Native American Energy Group Sells Unregistered Shares

T. GormanPosted on June 20, 2023 Posted in SECActions

The sale of unregistered securities has long been a staple of the Commission’s enforcement program. Over the years dozens of cases have been brought. Likewise, millions of dollars have been paid by investors to purchase the unregistered securities. In many instances the investors were solicited with false statements. Those statements range from claims about the use that will be made of the funds to the nature of the entity in which an interest is being acquired to if commissions were being charged. In some cases, there is no entity to invest in – the shares being sold may be to an entity that is non-existent, a sham or a shell.

The Commission’s latest case in this area involves an entity with an attractive name which at one time conducted a business. That business is gone, however. Nevertheless, investors were induced to purchase shares with the hope of making a profit. SEC v. Native American Energy Group, Inc., Civil Action No. 1:23-cv-04455 (E.D.N.Y. Filed June 16, 2023).

Named as defendants are: the company, a firm reputed to have had operations in the Fort Peck Indian Reservation in Montana. Later the company sold five wells it had operated to Shell Trading (US) Company but now has no business; Joseph D’Arrigo, the long-time president of the firm who had been sanctioned by the Connecticut Banking Commission; and David Hudzik, at one-time a consultant to the company and also a former registered representative.

Over a six year period, beginning in October 2014, Defendants solicited investors to invest in what was called a subscription agreement, described as an “investment in the company” by Defendant D’Arrigo. Defendant Hudzik aided with the sale of the subscriptions. He told investors that commissions were not charged on the interests acquired. About $3.43 million was raised from the solicitations.

In fact, the representations were false. The funds were not an investment in Native American. Rather, much of the money went to Mr.
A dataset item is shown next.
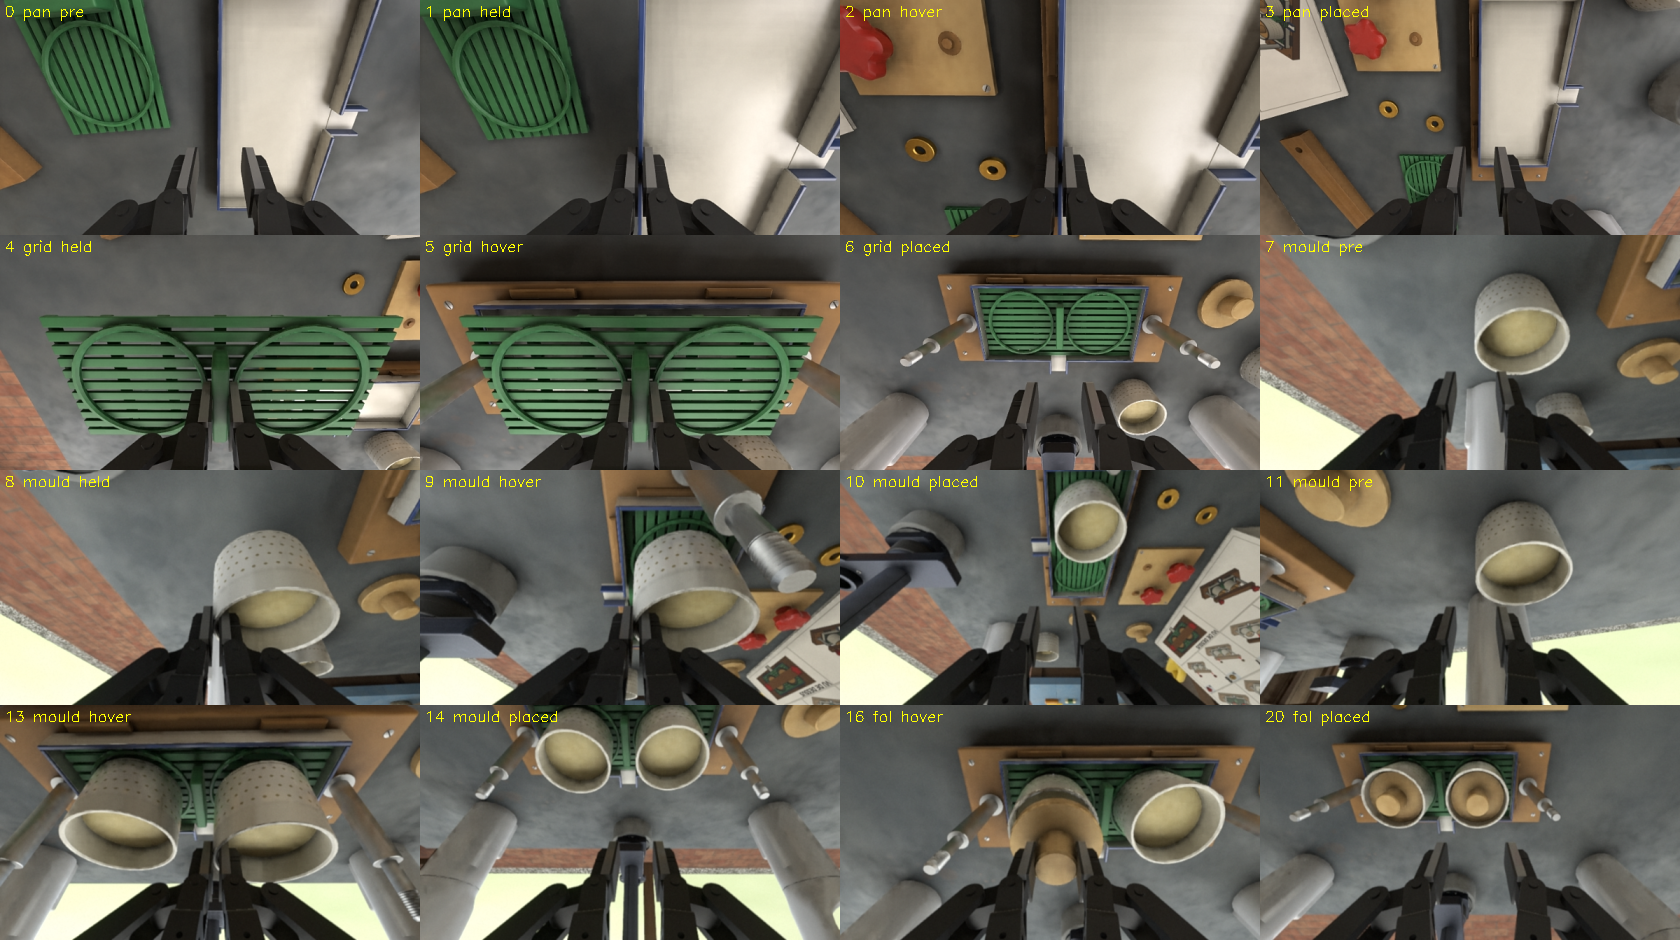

D’Arrigo who diverted it to his personal use. He also misappropriated about $958, 500. The claims about no commissions were also false. In fact, Mr. Hudzik was paid a commission of 20% and 30%.

In the end, the sale of the interests was also prohibited. None were registered. The complaint alleges violations of Securities Act Sections 5(a), 5(c) and 17(a) and Exchange Act Sections 10(b) and 15(a). The case is in litigation. See Lit. Rel. No. 23-civ-4455 (June 16, 2023).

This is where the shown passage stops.